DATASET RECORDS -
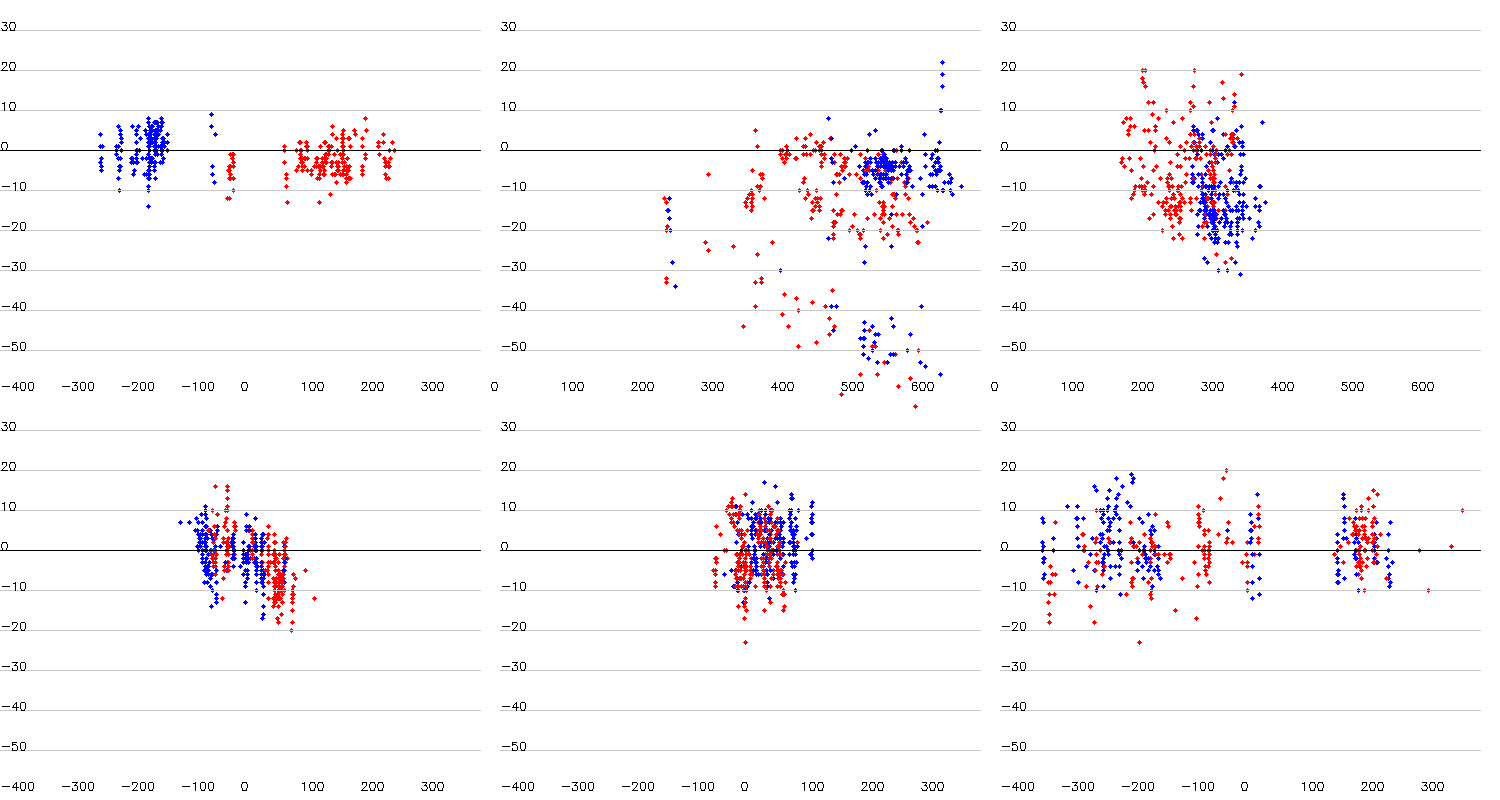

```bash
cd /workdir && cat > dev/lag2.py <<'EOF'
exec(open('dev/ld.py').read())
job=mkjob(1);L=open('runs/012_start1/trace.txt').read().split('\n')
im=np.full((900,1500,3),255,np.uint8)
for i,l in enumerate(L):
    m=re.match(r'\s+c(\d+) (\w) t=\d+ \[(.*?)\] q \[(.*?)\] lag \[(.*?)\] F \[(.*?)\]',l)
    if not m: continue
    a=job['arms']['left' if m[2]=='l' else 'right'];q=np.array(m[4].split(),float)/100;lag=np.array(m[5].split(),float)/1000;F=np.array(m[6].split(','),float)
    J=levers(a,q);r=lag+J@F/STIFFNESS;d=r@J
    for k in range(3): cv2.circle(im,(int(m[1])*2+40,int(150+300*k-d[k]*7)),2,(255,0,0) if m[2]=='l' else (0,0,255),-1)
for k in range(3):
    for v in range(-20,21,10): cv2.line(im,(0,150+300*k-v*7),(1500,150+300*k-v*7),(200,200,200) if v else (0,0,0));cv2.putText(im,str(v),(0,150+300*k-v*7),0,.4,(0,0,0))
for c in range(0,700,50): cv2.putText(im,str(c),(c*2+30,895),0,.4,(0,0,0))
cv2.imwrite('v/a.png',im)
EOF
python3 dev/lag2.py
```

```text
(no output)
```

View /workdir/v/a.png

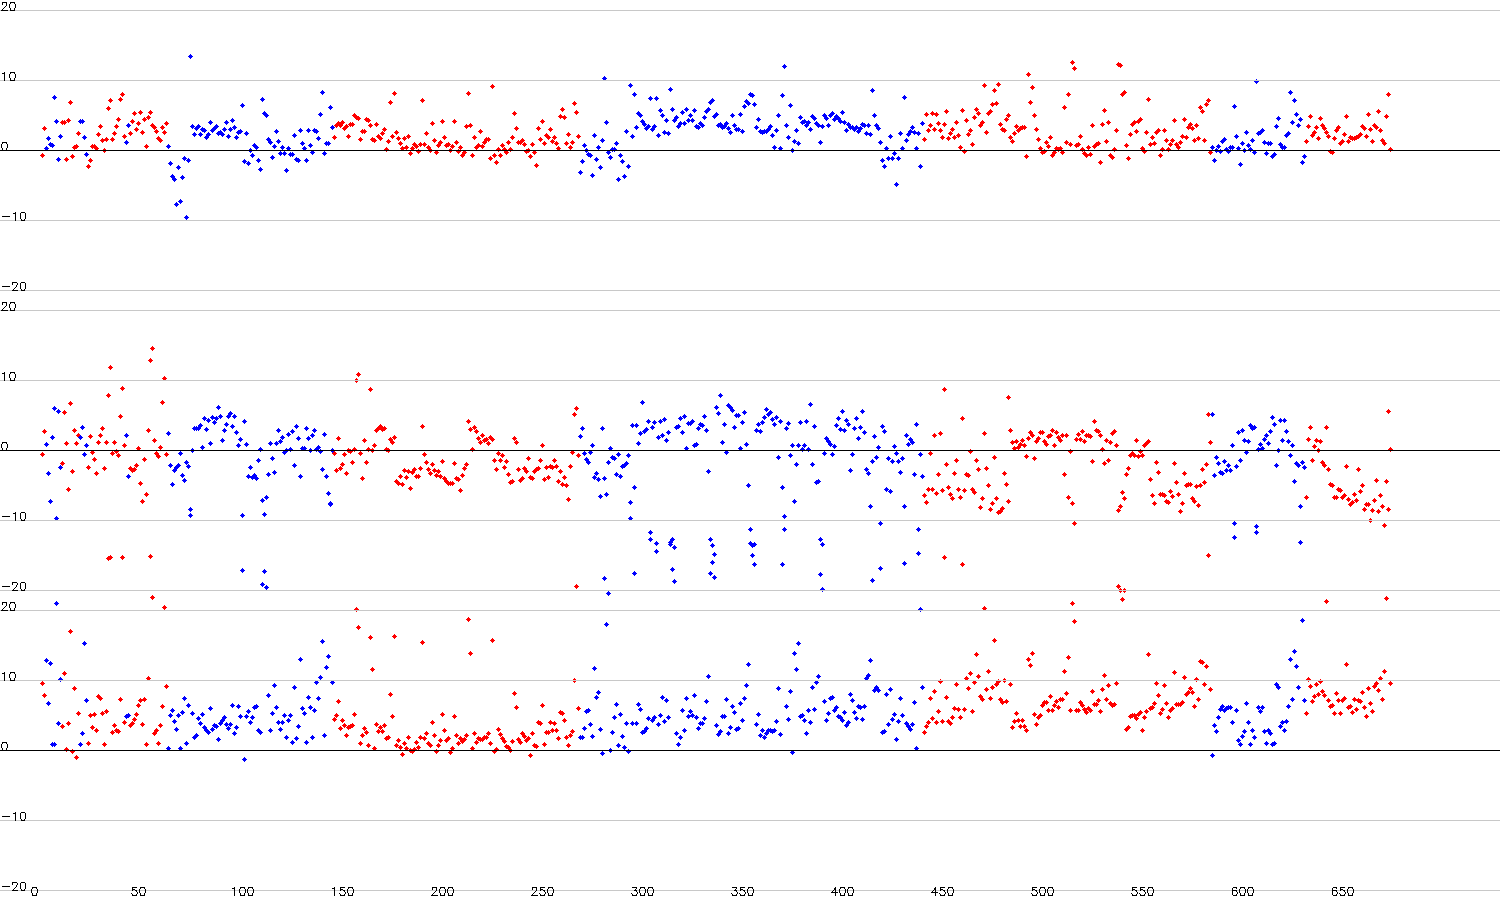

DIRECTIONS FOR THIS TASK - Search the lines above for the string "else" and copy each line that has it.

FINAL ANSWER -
    a=job['arms']['left' if m[2]=='l' else 'right'];q=np.array(m[4].split(),float)/100;lag=np.array(m[5].split(),float)/1000;F=np.array(m[6].split(','),float)
    for k in range(3): cv2.circle(im,(int(m[1])*2+40,int(150+300*k-d[k]*7)),2,(255,0,0) if m[2]=='l' else (0,0,255),-1)
    for v in range(-20,21,10): cv2.line(im,(0,150+300*k-v*7),(1500,150+300*k-v*7),(200,200,200) if v else (0,0,0));cv2.putText(im,str(v),(0,150+300*k-v*7),0,.4,(0,0,0))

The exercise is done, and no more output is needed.